Plans to expand certain amenities within Chewacla State Park are on the horizon as the park adjusts to recent entrance and service fee changes and prepares to switch over to a more modern campground and cabin reservation system.

Essentially, there's a lot going on at Chewacla.

The state park, which offers features like hiking trails, a geocaching course and new mountain bike trails, increased its entrance fees by $1 at the beginning of March. The increase, which was implemented in all Alabama state parks, was in response to rising park costs, such as increased health insurance rates for employees and increased utility costs, for example. Fees did not increase for children or seniors.
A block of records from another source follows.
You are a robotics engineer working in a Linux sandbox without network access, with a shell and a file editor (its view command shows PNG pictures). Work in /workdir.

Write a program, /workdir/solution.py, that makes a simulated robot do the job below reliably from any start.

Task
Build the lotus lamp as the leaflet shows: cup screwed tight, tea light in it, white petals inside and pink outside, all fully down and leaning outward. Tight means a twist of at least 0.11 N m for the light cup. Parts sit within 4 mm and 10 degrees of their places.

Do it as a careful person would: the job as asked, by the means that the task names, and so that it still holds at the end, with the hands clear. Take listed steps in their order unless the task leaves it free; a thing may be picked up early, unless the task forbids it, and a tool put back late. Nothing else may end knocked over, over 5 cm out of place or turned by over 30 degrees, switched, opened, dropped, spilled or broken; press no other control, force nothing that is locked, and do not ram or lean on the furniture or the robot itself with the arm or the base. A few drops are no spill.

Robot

While these increased service fees help the park catch up to current costs, Alabama State Parks Director Greg Lein said they will also help make the parks stronger. The user fees are the primary source of revenue for the state parks.

"We try to educate the public that the state park system largely operates off user fees," Lein said. "Two years ago, we polled our customers ... because we heard that they think the state parks system is largely paid for through taxes."

Lein said that 70 percent of those polled believed that it was a tax-supported system.

The entrance fees and other service fees collected in Alabama's parks are actually the main source of funding — helping to bring new activities and expansions to the parks.

One plan in the works for Chewacla State Park is to expand the number of campground lots and lodging cabins, according to park manager O'Dell Banks.

"Currently we have six — two large cabins and four small cabins," Banks said. "I'd like to see something like what they call a chalet — it would hold 10 to 12 people in it."

At this time the largest cabins have a capacity of six people, which Banks says is especially limiting to larger families or people who are planning a trip with extended family.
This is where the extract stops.